According to Buck, the ET1 monitor sampled the available satellite signals every fifteen seconds; the receiver "select[ed] the best" of those samples and logged it in once per minute; the results were then reported back to the manufacturer once every thirty minutes. [Note 9] Buck testified that the data was then sent from the ET1 monitor over an encrypted cellular network and stored on the manufacturer's servers.

Finally, Buck testified that the positional accuracy of the ET1 monitor had been tested under ideal conditions at the manufacturer's facility, with an accuracy rate of ninety-eight percent within sixteen feet and fifty percent within three feet. The manufacturer had not tested the ET1 monitor in Boston. He testified that the manufacturer's testing of the accuracy of the monitor's speed estimates was done "informally." [Note 10]

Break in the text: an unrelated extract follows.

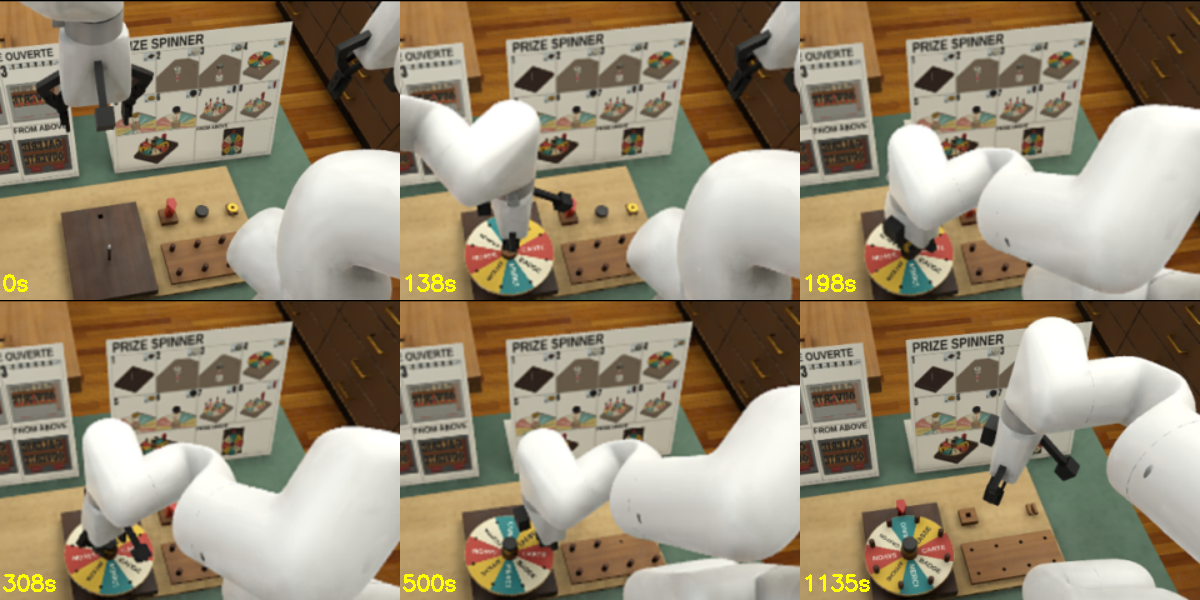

After the voir dire, the trial judge denied the defendant's motion to exclude Buck's testimony, and later permitted Buck to testify about GPS, the ET1 monitor, the data gathered from the defendant's monitor, and about maps generated using GPS time and positioning data received by the ET1 monitor worn by the defendant.

On appeal, the defendant disclaims any challenge to the scientific basis or accuracy of GPS technology, generally; instead, he contests the reliability under the Daubert-Lanigan standard of the

Page 639

positional and speed determinations made using the manufacturer's monitor. [Note 11]

i. GPS evidence of defendant's location. Because GPS evidence, "at its core, is scientific evidence, [its] reliability . . . had to be established before . . . it could be admitted." Commonwealth v. Camblin, 471 Mass. 639, 640 (2015) (Camblin I), S.C., Camblin II, 478 Mass. 469, citing Lanigan, 419 Mass. at 25-26. As the proponent of the evidence, the Commonwealth bore the burden of demonstrating that the evidence was more likely than not reliable. See Camblin II, supra at 476. Under the Daubert-Lanigan standard governing the admission of scientific testimony, see Camblin II, supra at 469-470, citing Daubert, 509 U.S. 579, and Lanigan, supra, where there is a challenge to the validity of such evidence, the judge must make "a preliminary assessment of whether the reasoning or methodology underlying the testimony is scientifically valid and of whether that reasoning or methodology properly can be applied to the facts in issue." Lanigan, supra at 26, quoting Daubert, 509 U.S. at 592-593. In making this assessment, the judge "considers a nonexclusive list of five factors[,] . . . [including] 'whether the scientific theory or process (1) has been generally accepted in the relevant scientific community; (2) has been, or can be, subjected to testing; (3) has been subjected to peer review and publication; (4) has an unacceptably high known or potential rate of error; and (5) is governed by recognized standards.'" Camblin II, supra at 475-476, quoting Commonwealth v. Powell, 450 Mass. 229, 238 (2007). Relevant to our discussion, however, "general acceptance in the relevant scientific community . . . continue[s] to be the significant, and often the only, issue." Camblin II, supra at 475, quoting Lanigan, supra. We review the judge's ruling for an abuse of discretion. See Camblin II, supra.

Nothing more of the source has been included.